Increased consumer spending and corporate investment - such as that planned by Apple - should attract foreign capital as global investors seek to take advantage of the higher returns increased economic activity offers.

“Much of the additional fiscal deficits and/or private investment will be financed by overseas investors chasing higher after-tax returns in the US, adding an extra layer of Dollar demand. As a result, while our outlook still incorporates a depreciation against most major currencies, we’ve actually nudged our US dollar forecasts up a touch,” says Avery Shenfeld, chief economist at CIBC Capital Markets.

In addition, foreign investors will look to continue investing in US stocks as there is almost sure to be more share buybacks conducted by those companies repartiating capital.

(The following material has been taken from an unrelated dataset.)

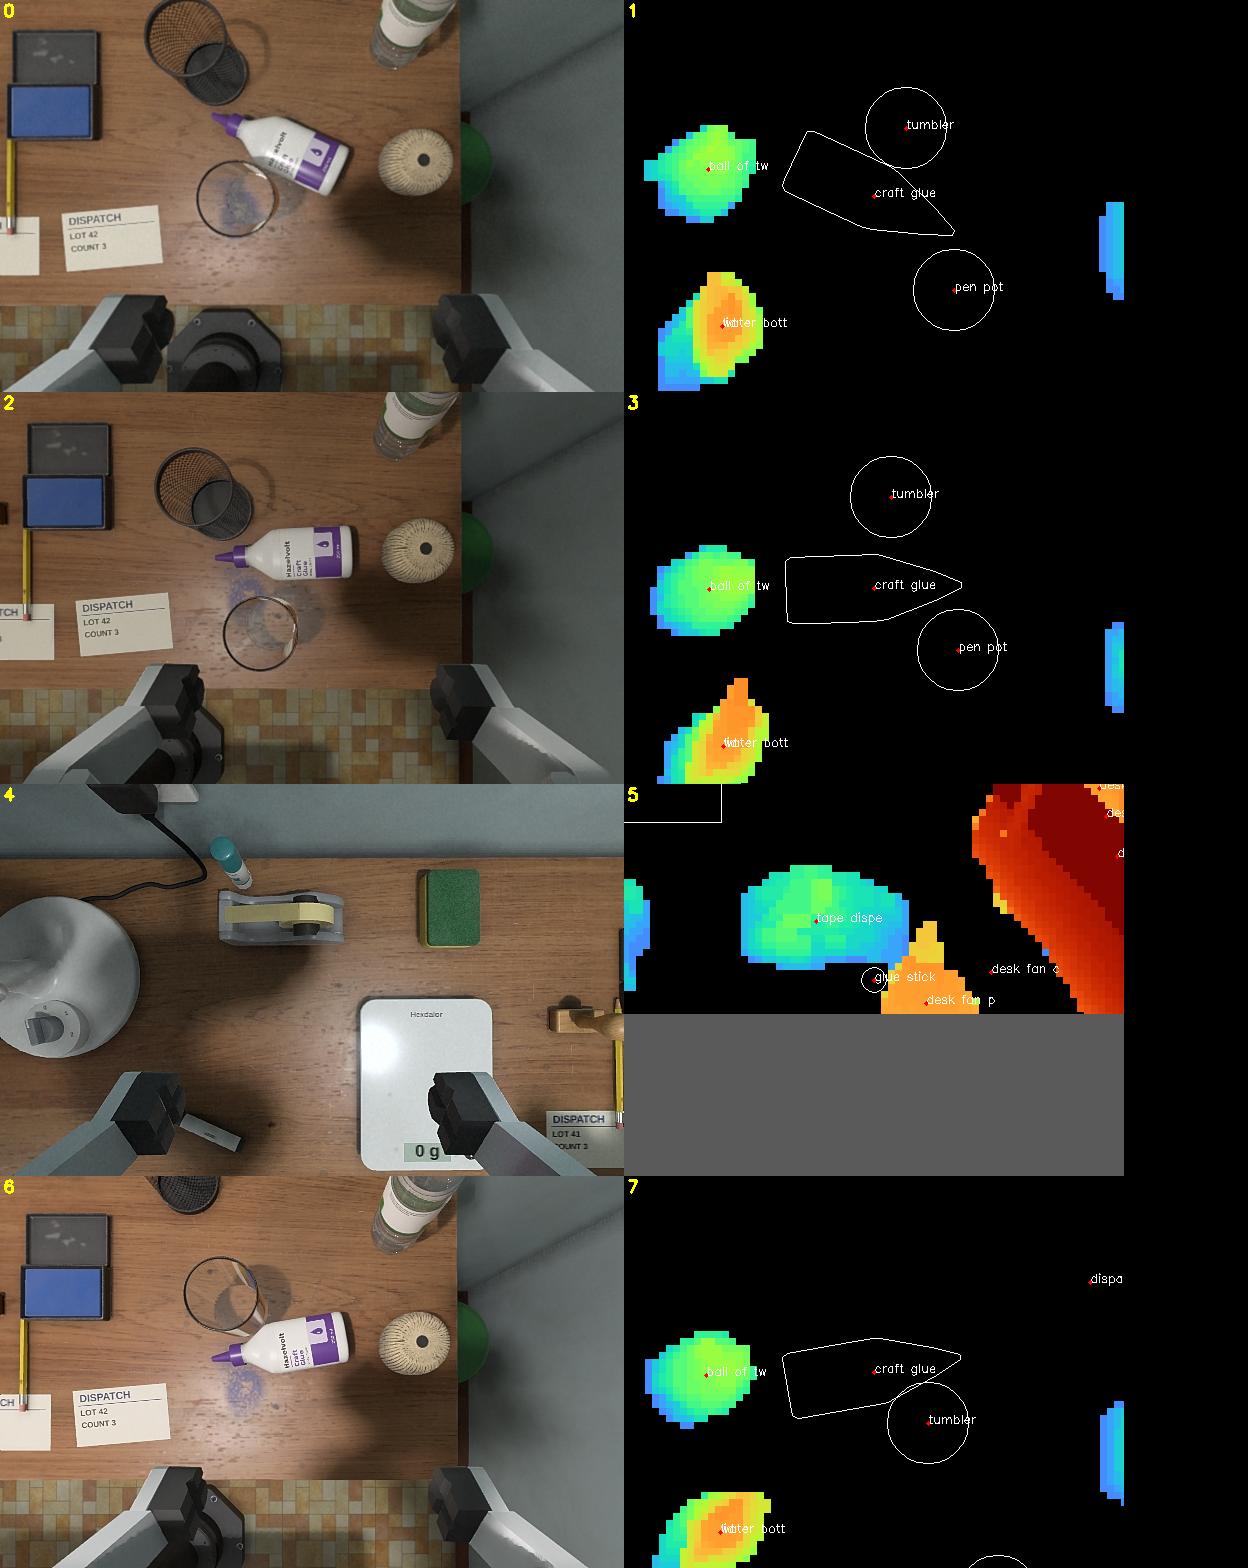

“Buybacks fuelled from repatriated foreign earnings and greater after-tax earnings in 2018 will help stocks gain ground, and a long cycle with tame interest rates is also one that helps justify generous multiples for stocks,” Shenfeld notes.

American companies can cheat their way to achieving higher returns for investors by using spare cash to buy back shares.

This shrinks the number of shares that after-tax earnings need be divided over while also shrinking the number of shares that future dividends need be paid out against.

In other words, buybacks can provide an artificial boost to earnings per share and companies’ capacity to increase dividends per share in future periods. Both are positive for share prices.

It’s the same old tactic that, combined with the crisis era funny-money of the Federal Reserve, has helped push US stock markets to ever more record highs during recent years.

However, it could also act as an attractive lure for overseas investors, bringing more foreign money into the US over coming years which should ultimately be positive for the Dollar.

Indeed, CIBC are raising their Dollar forecasts on this assumption, even if the raised forecast remains below current levels.